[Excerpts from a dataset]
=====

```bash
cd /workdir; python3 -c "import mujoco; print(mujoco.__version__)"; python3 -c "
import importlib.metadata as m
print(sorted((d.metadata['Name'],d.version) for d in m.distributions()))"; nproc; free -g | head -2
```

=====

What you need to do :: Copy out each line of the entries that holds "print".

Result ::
cd /workdir; python3 -c "import mujoco; print(mujoco.__version__)"; python3 -c "
print(sorted((d.metadata['Name'],d.version) for d in m.distributions()))"; nproc; free -g | head -2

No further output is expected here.